Today, 5 years after the Handover, Hong Kong Special Autonomous Region (SAR) remains one of the most capitalist market economies in the world. It is a thriving international financial center and one of the world’s busiest container ports. On the surface, Hong Kong continues to progress under the principle of “Hong Kong people running Hong Kong.” The official government website boasts that legal and financial systems remain within the full control of Hong Kong SAR. It also states that the HKSAR “participates on its own as a full member in international organizations and conferences,” such as the World Trade Organization (WTO) (Information Services Department). In contrast, China’s political system is Communist although its economic system is catching up. It has implemented a “Go West” strategy to accelerate embracement of Western markets.
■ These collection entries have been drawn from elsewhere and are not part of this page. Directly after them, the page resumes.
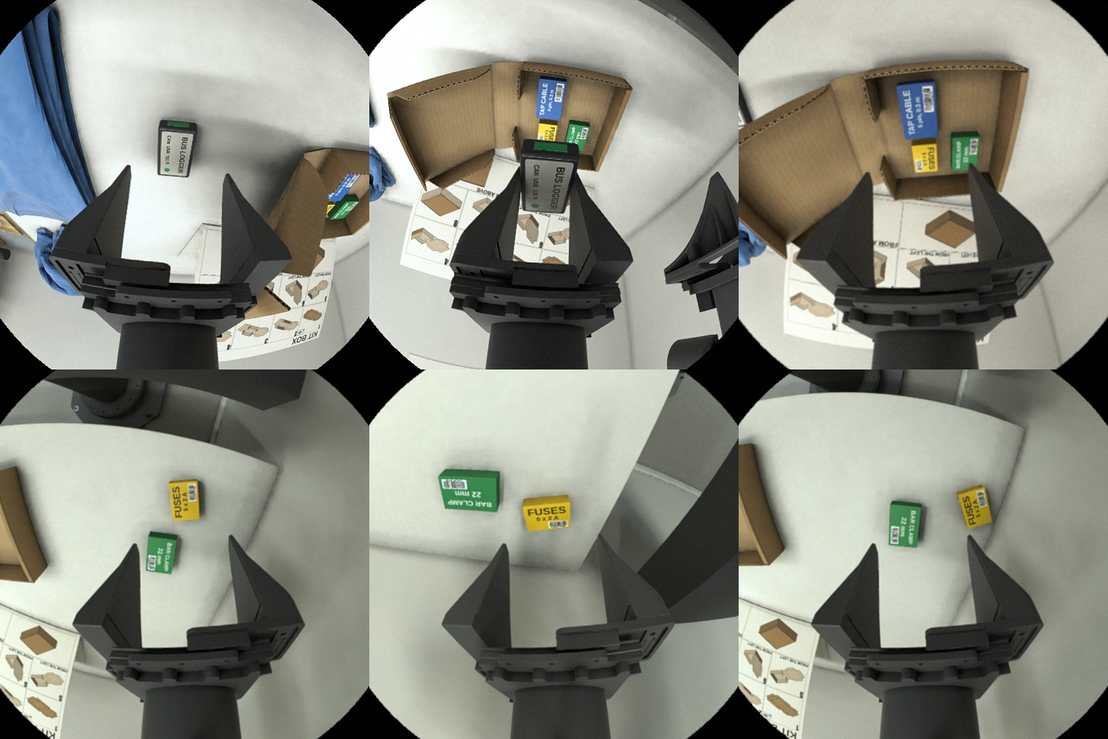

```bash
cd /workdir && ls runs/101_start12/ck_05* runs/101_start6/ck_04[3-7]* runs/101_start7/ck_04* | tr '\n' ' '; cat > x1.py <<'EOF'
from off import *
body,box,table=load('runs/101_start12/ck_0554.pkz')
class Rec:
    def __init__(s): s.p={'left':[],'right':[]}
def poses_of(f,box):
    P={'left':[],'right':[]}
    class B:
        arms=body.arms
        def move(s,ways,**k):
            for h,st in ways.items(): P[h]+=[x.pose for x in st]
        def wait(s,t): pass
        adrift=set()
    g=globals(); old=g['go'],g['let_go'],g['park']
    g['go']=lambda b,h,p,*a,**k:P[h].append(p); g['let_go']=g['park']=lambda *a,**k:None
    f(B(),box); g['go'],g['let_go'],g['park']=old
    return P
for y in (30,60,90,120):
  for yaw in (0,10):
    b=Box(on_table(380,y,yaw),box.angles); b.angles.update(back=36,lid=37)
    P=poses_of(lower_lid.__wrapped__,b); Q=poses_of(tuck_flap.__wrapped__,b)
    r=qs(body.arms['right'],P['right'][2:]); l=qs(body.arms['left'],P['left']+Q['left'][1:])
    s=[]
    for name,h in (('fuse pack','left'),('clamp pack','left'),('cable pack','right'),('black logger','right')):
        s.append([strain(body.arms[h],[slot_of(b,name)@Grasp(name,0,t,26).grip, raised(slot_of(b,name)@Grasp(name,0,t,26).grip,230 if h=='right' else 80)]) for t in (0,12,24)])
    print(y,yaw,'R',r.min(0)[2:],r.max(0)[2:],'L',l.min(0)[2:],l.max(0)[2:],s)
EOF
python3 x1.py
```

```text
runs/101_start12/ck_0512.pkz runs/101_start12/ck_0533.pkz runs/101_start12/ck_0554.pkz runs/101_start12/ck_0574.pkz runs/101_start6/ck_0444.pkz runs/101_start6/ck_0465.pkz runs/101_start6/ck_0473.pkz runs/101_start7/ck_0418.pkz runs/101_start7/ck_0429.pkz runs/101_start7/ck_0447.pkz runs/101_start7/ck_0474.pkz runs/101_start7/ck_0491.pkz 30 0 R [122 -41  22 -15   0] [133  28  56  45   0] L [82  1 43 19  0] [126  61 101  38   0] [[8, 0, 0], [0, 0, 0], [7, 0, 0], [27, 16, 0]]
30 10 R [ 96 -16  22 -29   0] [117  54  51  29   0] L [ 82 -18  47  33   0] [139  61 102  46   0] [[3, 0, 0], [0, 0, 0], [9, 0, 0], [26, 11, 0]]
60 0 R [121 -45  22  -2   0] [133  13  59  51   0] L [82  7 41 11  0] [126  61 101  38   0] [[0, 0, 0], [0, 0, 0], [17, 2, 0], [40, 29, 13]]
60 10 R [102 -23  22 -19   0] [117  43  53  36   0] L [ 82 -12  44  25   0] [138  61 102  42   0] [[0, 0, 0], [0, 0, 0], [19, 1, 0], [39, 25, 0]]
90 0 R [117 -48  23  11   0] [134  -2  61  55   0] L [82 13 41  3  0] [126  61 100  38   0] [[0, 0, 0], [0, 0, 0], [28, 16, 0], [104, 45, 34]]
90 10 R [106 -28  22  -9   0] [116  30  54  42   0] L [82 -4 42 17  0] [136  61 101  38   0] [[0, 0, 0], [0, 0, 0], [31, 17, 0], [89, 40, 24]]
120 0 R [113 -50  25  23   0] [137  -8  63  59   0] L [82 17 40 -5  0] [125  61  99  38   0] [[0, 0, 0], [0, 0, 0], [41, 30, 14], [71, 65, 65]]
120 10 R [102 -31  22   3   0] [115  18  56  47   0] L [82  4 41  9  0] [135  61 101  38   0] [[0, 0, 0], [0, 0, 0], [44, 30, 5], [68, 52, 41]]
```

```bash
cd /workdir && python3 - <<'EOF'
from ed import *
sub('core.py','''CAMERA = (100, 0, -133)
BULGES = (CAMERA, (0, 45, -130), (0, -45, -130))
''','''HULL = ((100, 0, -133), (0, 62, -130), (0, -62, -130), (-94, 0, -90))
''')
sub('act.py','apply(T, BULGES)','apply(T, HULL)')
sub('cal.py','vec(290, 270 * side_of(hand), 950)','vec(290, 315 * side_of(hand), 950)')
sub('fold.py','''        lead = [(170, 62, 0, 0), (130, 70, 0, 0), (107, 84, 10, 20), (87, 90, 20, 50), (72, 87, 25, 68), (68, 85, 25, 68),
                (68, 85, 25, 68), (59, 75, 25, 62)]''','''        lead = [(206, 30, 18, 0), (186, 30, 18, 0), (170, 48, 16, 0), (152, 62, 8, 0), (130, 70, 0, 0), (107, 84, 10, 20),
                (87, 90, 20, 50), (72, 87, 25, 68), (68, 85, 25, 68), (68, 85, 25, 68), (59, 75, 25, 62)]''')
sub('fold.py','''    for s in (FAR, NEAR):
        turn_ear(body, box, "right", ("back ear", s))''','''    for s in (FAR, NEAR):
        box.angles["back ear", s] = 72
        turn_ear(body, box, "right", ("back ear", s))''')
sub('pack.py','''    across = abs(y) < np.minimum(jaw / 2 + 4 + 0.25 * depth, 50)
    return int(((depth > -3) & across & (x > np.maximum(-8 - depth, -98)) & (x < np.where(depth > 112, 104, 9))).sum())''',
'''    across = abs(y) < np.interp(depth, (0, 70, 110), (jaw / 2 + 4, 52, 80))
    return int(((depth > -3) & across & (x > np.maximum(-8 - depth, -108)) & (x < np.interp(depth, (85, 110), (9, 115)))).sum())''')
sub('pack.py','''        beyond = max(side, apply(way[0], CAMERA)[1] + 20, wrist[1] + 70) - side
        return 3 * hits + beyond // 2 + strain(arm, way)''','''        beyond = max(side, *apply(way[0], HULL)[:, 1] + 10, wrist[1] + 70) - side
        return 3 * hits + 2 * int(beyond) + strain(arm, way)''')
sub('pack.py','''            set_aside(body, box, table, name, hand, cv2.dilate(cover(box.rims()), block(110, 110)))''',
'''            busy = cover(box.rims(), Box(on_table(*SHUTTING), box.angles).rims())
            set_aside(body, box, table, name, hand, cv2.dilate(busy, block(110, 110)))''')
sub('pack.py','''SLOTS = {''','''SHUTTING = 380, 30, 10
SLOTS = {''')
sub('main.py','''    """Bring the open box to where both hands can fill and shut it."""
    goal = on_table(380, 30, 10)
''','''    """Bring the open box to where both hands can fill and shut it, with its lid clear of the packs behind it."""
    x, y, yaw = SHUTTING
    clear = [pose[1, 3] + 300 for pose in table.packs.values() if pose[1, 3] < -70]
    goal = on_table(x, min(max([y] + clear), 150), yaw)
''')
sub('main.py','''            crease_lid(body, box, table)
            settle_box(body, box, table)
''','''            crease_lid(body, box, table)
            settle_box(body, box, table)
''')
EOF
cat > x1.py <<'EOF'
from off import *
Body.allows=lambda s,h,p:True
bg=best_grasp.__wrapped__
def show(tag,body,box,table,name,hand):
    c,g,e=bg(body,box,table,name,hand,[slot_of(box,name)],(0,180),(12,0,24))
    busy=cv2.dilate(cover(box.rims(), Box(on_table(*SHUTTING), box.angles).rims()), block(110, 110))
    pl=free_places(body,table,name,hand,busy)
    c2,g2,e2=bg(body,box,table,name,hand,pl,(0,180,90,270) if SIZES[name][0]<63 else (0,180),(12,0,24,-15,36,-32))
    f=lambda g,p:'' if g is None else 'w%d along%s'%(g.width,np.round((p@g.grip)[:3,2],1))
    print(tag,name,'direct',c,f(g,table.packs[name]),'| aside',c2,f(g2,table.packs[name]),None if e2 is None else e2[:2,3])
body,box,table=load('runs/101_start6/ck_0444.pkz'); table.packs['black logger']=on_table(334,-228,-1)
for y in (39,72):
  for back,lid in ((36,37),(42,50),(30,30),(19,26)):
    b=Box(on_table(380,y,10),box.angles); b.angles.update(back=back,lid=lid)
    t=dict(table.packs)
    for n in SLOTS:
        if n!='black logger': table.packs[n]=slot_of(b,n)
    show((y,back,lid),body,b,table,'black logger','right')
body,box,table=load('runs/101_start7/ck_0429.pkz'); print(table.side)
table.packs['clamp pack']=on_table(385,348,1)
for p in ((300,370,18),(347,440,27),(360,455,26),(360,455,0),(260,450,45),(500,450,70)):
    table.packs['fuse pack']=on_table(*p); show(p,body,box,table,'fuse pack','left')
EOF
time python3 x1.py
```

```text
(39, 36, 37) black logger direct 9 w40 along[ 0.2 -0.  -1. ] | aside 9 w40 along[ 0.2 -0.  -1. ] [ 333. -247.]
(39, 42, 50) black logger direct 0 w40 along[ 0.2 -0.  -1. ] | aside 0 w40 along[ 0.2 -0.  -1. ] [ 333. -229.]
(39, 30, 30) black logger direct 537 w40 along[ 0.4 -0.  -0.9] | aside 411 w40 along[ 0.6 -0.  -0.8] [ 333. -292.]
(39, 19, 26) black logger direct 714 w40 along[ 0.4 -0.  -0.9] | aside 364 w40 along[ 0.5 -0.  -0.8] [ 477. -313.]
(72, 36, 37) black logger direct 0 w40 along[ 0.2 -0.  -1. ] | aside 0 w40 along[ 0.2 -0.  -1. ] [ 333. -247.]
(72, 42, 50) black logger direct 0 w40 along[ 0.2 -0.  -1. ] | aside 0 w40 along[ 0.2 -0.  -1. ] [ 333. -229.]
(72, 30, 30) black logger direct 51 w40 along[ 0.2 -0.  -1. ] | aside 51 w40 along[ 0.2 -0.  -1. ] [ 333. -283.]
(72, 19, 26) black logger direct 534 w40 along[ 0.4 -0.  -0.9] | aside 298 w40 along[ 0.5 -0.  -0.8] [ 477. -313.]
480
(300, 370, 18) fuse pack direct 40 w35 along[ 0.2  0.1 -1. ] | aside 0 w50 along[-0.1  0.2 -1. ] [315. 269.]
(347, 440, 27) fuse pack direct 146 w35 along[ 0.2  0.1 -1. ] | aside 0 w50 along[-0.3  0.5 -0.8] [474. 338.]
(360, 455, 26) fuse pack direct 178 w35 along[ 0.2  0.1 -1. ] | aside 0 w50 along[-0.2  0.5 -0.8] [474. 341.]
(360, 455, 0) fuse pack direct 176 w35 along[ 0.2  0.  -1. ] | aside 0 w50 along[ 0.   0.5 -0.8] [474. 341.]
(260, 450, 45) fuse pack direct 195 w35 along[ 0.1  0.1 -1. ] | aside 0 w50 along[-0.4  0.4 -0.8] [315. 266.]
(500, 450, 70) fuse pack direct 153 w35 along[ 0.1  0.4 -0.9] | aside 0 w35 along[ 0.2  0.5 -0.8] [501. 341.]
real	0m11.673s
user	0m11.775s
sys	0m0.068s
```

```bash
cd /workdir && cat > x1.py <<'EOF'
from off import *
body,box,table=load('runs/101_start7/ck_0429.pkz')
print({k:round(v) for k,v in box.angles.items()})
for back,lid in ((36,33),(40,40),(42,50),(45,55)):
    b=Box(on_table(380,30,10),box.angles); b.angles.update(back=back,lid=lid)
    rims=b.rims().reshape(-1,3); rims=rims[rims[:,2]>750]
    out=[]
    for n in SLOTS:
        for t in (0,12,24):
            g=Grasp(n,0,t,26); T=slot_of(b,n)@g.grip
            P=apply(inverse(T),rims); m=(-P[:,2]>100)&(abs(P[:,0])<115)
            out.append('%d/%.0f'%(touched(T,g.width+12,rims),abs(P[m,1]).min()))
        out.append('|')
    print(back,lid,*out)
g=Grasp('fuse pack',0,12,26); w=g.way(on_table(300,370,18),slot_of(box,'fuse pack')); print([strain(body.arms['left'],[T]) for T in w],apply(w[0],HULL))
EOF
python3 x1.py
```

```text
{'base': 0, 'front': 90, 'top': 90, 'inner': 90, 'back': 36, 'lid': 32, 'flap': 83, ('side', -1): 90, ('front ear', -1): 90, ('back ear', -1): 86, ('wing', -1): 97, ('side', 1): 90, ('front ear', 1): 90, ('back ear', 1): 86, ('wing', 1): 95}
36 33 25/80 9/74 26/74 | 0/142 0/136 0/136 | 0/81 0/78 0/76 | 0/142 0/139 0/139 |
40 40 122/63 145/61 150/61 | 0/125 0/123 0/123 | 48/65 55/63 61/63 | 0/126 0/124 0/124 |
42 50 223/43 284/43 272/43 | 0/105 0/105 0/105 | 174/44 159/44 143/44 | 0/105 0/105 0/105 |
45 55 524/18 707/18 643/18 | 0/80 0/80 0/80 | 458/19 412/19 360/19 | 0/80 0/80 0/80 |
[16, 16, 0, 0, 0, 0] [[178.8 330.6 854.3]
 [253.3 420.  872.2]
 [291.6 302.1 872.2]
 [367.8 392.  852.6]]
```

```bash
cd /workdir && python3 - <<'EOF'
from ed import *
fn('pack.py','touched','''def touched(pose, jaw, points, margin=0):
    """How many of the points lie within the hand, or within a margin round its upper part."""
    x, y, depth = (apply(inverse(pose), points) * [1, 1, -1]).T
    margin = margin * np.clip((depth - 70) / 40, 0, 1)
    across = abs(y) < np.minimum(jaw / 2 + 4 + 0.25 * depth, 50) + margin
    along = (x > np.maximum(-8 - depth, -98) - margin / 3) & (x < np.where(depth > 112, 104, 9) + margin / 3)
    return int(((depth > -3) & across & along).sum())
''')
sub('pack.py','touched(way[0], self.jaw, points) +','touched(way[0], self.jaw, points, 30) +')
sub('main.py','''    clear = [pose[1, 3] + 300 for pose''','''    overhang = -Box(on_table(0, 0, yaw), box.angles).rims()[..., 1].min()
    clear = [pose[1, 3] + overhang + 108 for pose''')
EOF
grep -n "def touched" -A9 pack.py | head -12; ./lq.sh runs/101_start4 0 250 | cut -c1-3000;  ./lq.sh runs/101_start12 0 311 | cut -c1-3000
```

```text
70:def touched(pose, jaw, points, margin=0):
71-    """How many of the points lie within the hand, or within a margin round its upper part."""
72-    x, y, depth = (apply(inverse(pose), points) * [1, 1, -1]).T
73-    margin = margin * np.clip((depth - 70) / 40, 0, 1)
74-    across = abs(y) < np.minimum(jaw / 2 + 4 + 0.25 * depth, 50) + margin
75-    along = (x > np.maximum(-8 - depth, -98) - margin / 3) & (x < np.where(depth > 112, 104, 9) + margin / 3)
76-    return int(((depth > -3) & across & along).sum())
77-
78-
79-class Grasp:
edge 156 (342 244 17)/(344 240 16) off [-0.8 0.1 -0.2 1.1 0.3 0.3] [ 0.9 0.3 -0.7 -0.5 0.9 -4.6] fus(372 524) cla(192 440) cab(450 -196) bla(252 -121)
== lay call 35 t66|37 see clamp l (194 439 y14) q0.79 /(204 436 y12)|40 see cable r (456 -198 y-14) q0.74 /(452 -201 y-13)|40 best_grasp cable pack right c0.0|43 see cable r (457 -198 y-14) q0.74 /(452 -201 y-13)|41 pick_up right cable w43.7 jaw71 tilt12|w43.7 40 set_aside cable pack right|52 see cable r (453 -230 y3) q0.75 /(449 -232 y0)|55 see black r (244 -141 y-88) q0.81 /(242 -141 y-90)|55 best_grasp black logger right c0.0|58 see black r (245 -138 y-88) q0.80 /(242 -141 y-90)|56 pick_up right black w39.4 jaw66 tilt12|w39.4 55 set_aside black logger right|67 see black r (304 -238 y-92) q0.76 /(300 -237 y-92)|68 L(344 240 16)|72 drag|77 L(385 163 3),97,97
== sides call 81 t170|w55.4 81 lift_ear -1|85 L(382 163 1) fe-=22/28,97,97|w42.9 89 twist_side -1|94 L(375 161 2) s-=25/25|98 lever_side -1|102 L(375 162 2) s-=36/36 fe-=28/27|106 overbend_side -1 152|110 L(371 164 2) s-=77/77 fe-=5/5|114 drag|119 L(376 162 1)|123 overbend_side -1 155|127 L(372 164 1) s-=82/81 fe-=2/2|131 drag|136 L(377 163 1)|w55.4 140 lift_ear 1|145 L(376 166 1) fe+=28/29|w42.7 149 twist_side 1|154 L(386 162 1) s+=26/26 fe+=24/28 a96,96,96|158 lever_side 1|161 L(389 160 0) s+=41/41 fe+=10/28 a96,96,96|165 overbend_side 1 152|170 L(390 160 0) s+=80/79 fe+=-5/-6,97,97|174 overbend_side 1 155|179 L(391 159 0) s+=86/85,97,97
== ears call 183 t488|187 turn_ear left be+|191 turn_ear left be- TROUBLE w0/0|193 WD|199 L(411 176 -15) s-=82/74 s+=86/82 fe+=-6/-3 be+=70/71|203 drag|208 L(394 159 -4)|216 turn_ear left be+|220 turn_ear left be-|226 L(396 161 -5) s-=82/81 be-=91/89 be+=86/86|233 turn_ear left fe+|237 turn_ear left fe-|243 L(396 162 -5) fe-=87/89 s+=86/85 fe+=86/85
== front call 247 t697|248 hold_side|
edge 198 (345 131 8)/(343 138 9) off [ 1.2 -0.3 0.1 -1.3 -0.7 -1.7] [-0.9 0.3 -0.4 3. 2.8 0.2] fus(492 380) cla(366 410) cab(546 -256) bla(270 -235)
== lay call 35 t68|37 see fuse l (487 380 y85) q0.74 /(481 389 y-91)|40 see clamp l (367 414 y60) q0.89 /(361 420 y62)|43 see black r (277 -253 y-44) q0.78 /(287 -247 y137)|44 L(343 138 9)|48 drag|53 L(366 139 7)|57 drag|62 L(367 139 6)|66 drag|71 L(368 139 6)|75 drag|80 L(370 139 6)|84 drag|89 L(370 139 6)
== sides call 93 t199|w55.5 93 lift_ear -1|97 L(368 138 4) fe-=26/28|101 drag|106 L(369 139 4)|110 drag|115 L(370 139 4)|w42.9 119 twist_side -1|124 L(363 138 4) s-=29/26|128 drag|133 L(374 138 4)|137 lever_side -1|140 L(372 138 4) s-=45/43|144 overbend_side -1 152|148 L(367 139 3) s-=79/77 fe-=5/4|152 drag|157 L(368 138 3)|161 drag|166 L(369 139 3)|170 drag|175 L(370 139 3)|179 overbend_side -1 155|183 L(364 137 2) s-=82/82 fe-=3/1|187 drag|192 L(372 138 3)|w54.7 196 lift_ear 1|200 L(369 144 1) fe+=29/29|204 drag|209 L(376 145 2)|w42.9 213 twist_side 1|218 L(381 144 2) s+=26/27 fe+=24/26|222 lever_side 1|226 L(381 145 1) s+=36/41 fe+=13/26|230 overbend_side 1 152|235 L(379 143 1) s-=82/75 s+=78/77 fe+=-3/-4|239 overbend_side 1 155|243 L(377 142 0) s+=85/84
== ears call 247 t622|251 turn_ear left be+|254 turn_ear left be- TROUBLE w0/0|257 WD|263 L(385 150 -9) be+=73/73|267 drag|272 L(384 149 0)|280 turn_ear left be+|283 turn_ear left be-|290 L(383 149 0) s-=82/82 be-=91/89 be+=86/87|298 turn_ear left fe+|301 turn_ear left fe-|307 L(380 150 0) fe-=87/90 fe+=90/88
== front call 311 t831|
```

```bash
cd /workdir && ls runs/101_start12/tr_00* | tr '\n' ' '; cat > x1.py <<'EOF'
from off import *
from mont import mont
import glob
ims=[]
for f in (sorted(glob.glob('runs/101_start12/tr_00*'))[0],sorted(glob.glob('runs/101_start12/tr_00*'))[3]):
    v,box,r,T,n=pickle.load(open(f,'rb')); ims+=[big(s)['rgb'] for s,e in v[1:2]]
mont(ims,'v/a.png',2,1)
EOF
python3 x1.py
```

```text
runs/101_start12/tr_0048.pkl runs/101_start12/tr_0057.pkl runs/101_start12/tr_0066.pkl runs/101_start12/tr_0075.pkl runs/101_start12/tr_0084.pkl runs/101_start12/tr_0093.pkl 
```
In a broad perspective, it is moving towards Hong Kong in the spectrum of economic systems. However, being under China’s shadow, Hong Kong also has the influence of being implicitly subverted by China’s political system. The application of “One country, two systems” is crucial to determining the fate of both economic systems.

Hong Kong has always identified itself with China as Hong Kong people have far-reaching ancestral ties with the motherland. However, Hong Kong’s unique colonial history combined with its global achievements has created a distinct national identity. Post 1997 Hong Kong still retains numerous colonial influences that are visible in its architecture and appearance. Many British-given street names remain unchanged and lawyers are still required to wear white wigs when practicing in court. The Mainland Chinese have traditionally perceived Hong Kong as a land of opportunity. In the late 19th century, it was a center for Chinese emigration to the U.S. In modern times, Hong Kong’s achievements have continued its reputation of success (Kestell and Meinheit). One example is the Hong Kong film industry. Stephen Teo comments, “Hong Kong cinema has a global identity in the sense that it does have a global market of its own” (Teo). Along with actors, Hong Kong’s music industry has also created pop stars that are idolized throughout Asia. These successes have contributed to shaping and marketing Hong Kong’s identity to the rest of the world.

However, prior to Hong Kong’s 156 years of British rule, Hong Kong’s identity was part of China’s. With roughly 1.3 billion people, China has the largest population in the world consisting of 56 ethnic groups. “For most of its 5000 years of history, China led the world in all facets of agriculture, crafts, and science” (Papadimos). It was only after Europe’s industrial revolution in the 19th century that China’s prominence fell behind and became secondary to Western imperialism. The change in dominating power had a huge impact on Chinese national identity. For many years, Chinese people were victimized by Western powers and that has culminated in a strong national sense of not wanting to lose out to the West. Hong Kong itself was a casualty of foreign oppression. Previously a Chinese trading port, it was forcefully ceded to the British in 1841, following China’s defeat in the first Anglo-Chinese Opium War. The War was a result of British imposition of illegal opium imports into China. After the defeat, China was forced to sign the Treaty of Nanking to repay the Opium that was destroyed. The treaty (often referred to as “The Unequal Treaty”) sealed the exchange of sovereignty of Hong Kong, and included other privileges such as granting British Nationals exemption from Chinese Laws, and opening Chinese ports to British trade. “The Treaty of Nanking set the scope and character of an unequal relationship for the ensuing century of what the Chinese would call ‘national humiliations’” (Poon).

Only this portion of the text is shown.